Are firms that don’t embrace distributed computing going to find themselves falling behind in the number-crunching arms race? Not directly, according to Merrill’s Packer.
“I don’t think distributed computing in and of itself it will provide a competitive advantage,” he said. “But it will certainly allow creative and innovative people to test their ideas faster and help in both product development and in assuring firms that the risks they are taking are acceptable. As the volatility in the markets has in many cases increased relative to what we saw several years ago on a day-by-day basis, this kind of computational approach allows you to be more thorough and explore a broader set of risk alternatives.”
Peer-to-peer computing isn’t likely to become a full-scale arms race in part because not every problem is amenable to the solution.

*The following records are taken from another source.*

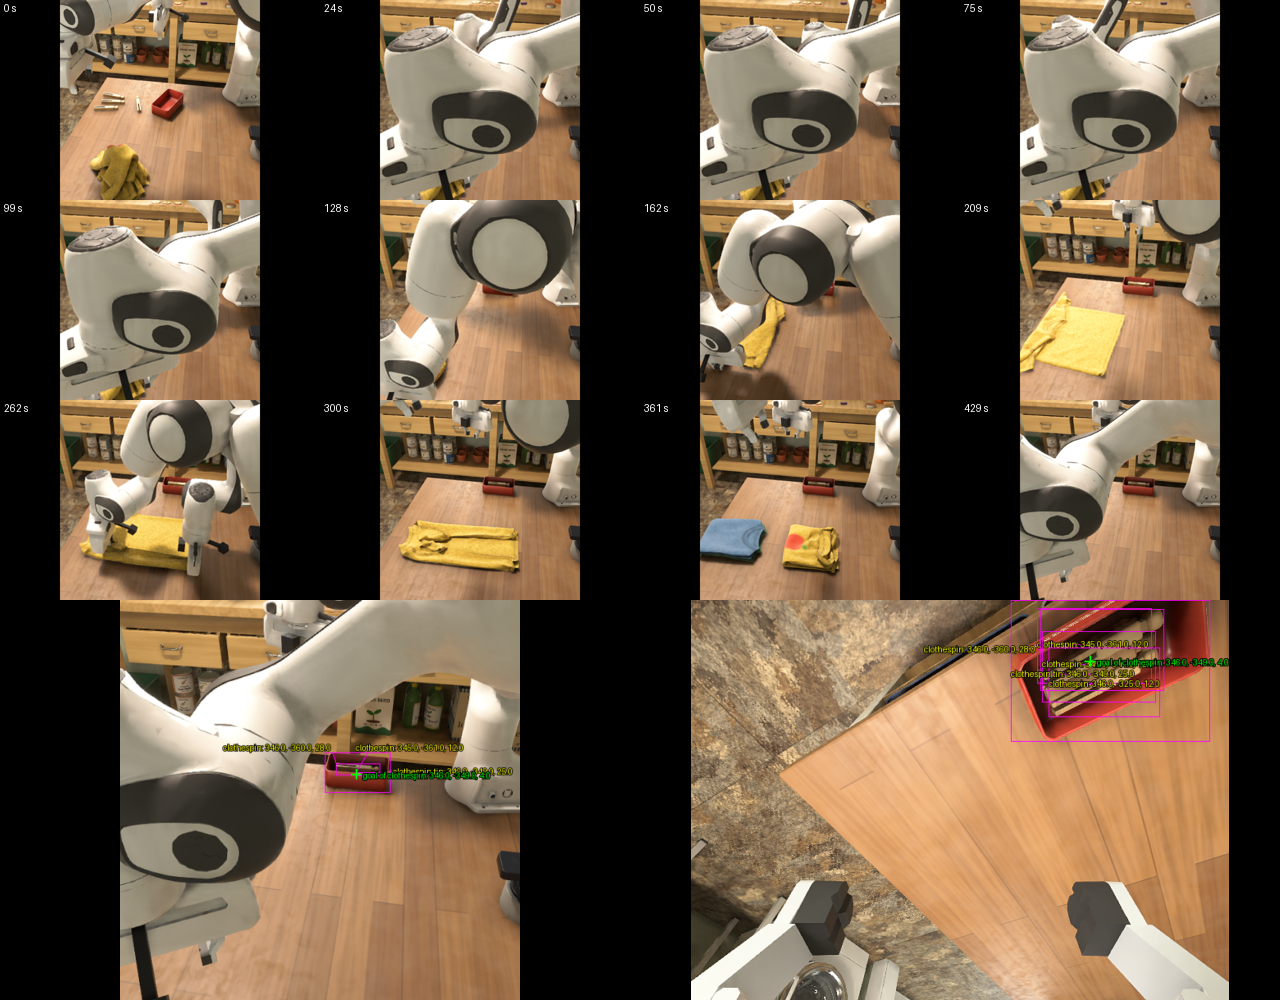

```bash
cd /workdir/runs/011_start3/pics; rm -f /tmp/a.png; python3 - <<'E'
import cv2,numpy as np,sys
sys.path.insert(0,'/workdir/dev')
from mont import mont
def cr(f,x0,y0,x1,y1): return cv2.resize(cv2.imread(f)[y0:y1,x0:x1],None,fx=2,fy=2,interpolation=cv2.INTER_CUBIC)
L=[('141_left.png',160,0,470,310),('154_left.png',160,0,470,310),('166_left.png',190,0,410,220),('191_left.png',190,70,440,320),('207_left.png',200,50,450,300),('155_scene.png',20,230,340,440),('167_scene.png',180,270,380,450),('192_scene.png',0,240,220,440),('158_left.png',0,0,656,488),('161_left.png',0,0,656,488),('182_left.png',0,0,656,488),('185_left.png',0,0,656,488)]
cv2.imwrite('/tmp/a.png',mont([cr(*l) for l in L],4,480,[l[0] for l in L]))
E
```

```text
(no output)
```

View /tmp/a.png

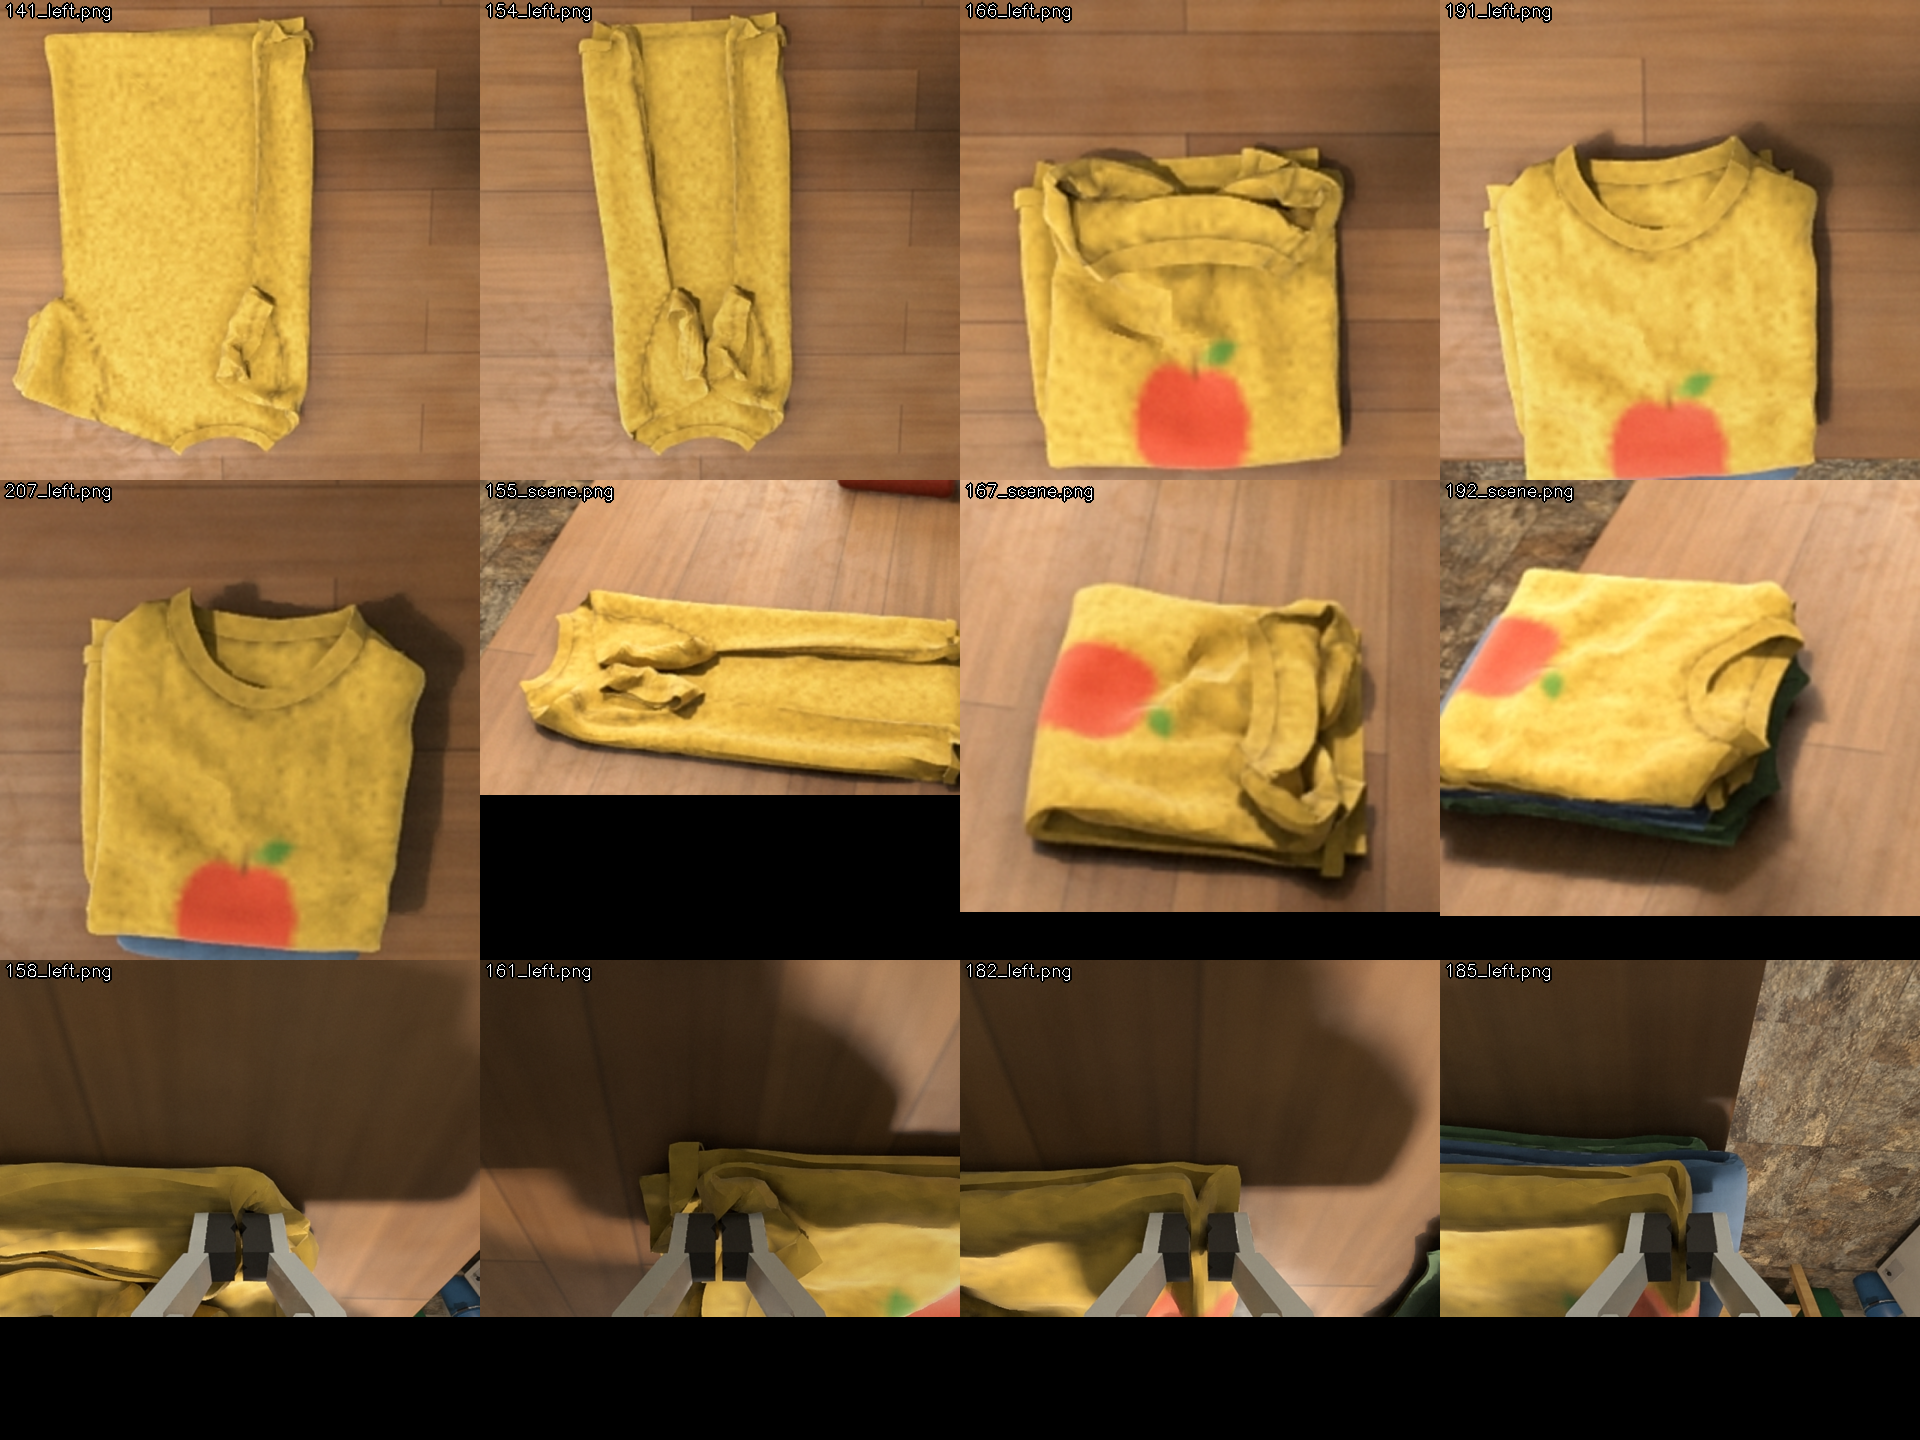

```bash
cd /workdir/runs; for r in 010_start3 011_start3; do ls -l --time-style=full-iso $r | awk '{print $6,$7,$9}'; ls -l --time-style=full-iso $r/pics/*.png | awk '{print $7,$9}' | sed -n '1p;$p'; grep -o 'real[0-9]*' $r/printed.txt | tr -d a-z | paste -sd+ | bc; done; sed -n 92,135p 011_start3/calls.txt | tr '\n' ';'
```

“Typical supercomputers solve data-intensive, tightly-coupled problems, with progressive resolution of the answer,” said Batchelder. “These kinds of problems do not play well on distributed computing because you have to distribute the data and allow the computers to talk to one another and share intermediate results. That slows down the computations.”
And the alternative to peer-to-peer computing, including mainframes and dedicated server farms, is becoming steadily cheaper. “Hardware pricing is continuing on a downward trend,” Sweeney said.
In addition, too few vendors are providing the service. The other potential vendors specializing in the life sciences haven’t been as successful as DataSynapse in selling to Wall Street. “To be successful in this field, you need domain or subject matter experience,” Batchelder said.
However, First Union found that rolling out a peer-to-peer distributed computing system did free up personnel and machines, and that’s why many firms are taking a close look at peer-to-peer.